Enzyme Lipoxygenase Drives Heart Failure after Heart Attacks, Studies Say

After a heart attack, a global epidemic leading to chronic heart failure pathology is heart failure. In the United States, about 6 million people and 23 million worldwide suffer from this end-stage disease that involves dysfunction of the heart, a change that clinicians call cardiac remodeling. And despite medical advances, 2 to 17 percent of patients die within one year after a heart attack due to failure to resolve inflammation. More than 50 percent die within five years.

An associate professor at the University of Alabama in the UAB Department of Medicine Division of Cardiovascular Disease, Ganesh Halade, Ph.D., is looking for ways to delay or reverse this heart failure which comes from non-resolved chronic inflammation. Over-activated leukocytes from the spleen that rushed into the heart muscle to remove dead tissue and start repairs are not adequate calmed and did not receive a "get out" order.

As a result, the process of learning the details of metabolic signaling that controls the immune responses, both during the acute inflammation after injury and the resolution after that, is essential. Halade is working to discover which metabolic signatures are biomarkers for healthy physiology and which metabolic signatures are biomarkers for heart failure pathology.

Working through this process could permit the development of a prevention plan and precise, prognostic, and personalized measures to delay heart failure.

In 2017, Halade discovered that knocking out 12/15 lipoxygenase, or 12/15LOX, a lipid-modifying enzyme that competes with two other lipid-modifying enzymes. This work follows his previous discovery and leads to increased survival in a mouse model of heart failure after a heart attack.

Halade and his team detailed the profound lipidomic and metabolic signatures and the modified leukocyte profiling that delay heart failure progression and provide improved survival in 12/15LOX-deficient mice. Only 6 percent of the 12/15LOX-deficient mice died in the progression of chronic heart failure 56 days after a heart attack, while 38 percent of mice with regular 12/15LOX had mortality due to heart failure or rupture.
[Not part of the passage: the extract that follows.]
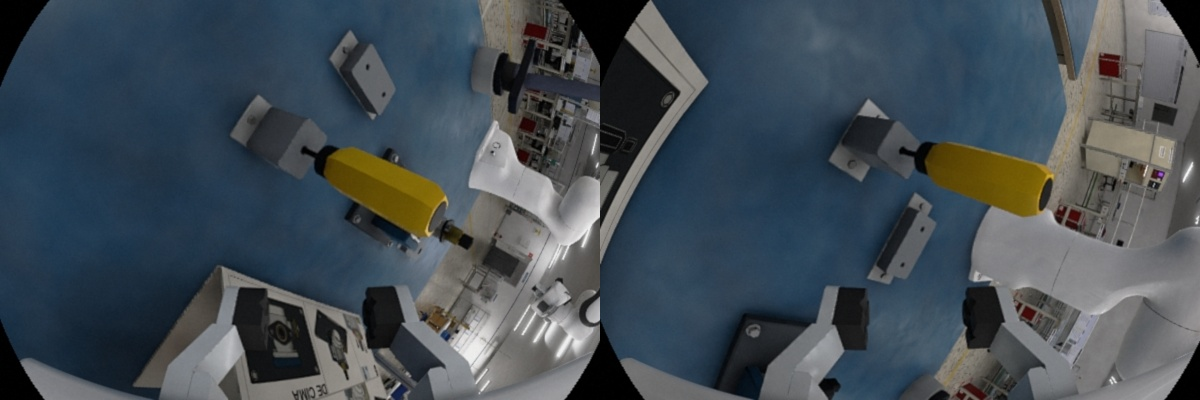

In essence, the researchers quantified changes in the metabolome, lipidome, and immune profiles during acute heart failure, one day after a heart attack, and during chronic heart failure, eight weeks after a heart attack.

The team discovered that the 12/15LOX-deficient mice biosynthesized the signaling molecules epoxyeicosatrienoic acids, also known as EETs or cypoxins, in left ventricle heart tissue after a heart attack to facilitate cardiac healing. The deficiency of lipoxygenase in mice also has cut down on the rate of the diabetes risk biomarkers 2-aminoadipic acid and had profound alterations of plasma metabolic signaling of hexoses, acylcarnitines, amino acids, biogenic amines, glycerophospholipids and sphingolipids during acute heart failure. These modifications are associated with improved survival and delayed heart failure.